Gradually the edges of his emotions blunted. Tomorrow he would make her his wife. She would be the recognized mistress of the steading. He was giving her back all that he'd taken from her. Surely the barriers between them would come down then. And long before spring, long before she mothered his child, she would open her cautious heart and let him in.
Bring my first grandson to me!
She says that she will return to the longhouse where she left something undone.

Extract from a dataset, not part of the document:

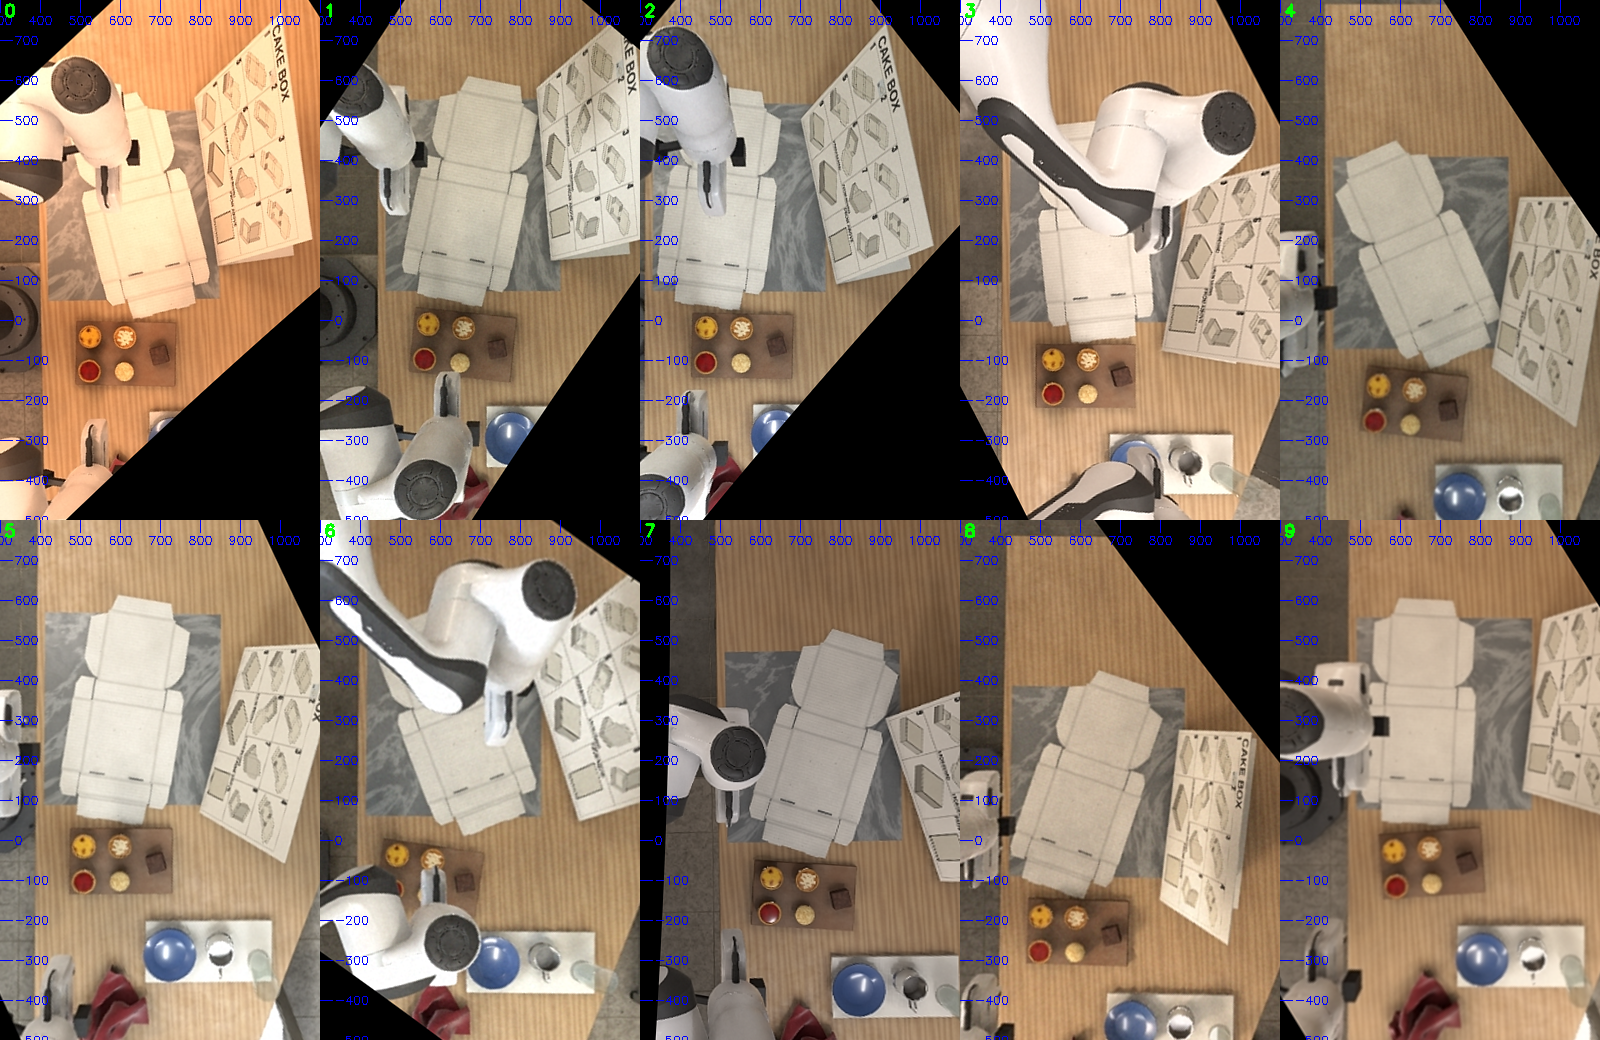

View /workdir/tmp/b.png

He shuddered and saw in his mind the hut where Inga was kept. He saw the door opening. He watched it open again and again, but what emerged from behind it he wouldn't let himself envision. When he returned to bed, however, he positioned himself protectively around Edin and slept lightly, his ears seeming to strain for the least furtive noise at the chamber door.
***
Edin wrapped the two layers of the fine pleated gown of brilliant red Byzantine brocade about her, clipping the loop-straps at each shoulder with small golden brooches. The gown reached the sweet carpet of new rushes and had a three-foot train. Over it she wore a knee-length cape made of more of the beautifully woven cloth which when thrown back showed her bare arms.
From inside the jarl's bedchamber, she heard the guests arriving. Her nerves tightened with each new hailing. At last there came a knock on the door, and a man's imperious voice: "It's time."
It was time. She thought she would faint if her heart beat any faster. The door opened, and Kol Thurik and Magnus Fairhair stood waiting. She tried to move toward them —and found she couldn't. Her pulse was heavy in her throat. She whispered, "I-I don't think I can do this."
Kol came forward, a powerful middle-aged man. As long as he didn't smile, one couldn't see the tooth he'd broken during the stormy voyage from England, and he wasn't smiling now. He was wearing a magnificent helmet decorated with molded bronze plates; in his belt was a costly double-edged sword with ivory embedded in the hilt. He glanced down at her, at her gown, at the rich scarlet fabric against her skin. What orders had the jarl given him in case she seemed reluctant? Would he bind her? Throw her over his shoulder?
He merely took her elbow, firmly, and led her to the door, tugging her out of the panic in which she'd been anchored. Magnus, Red Jennie's doting master and Ottar's fair-haired father, took hold of her other arm.
It was all right then. She walked between them without resistance. Gliding down the length of the hall at the insistence of two elder and unquestionably mighty Vikings, her gown flowing behind her, her throat and wrists adorned with necklaces and jewels and her forehead banded with a gold fillet sprigged with wild flowers, her hair loose in spiral curls and waves to her thighs, she felt that it was all right, it was only
reasonable
, to accept what was about to take place, to yield to it, to surrender.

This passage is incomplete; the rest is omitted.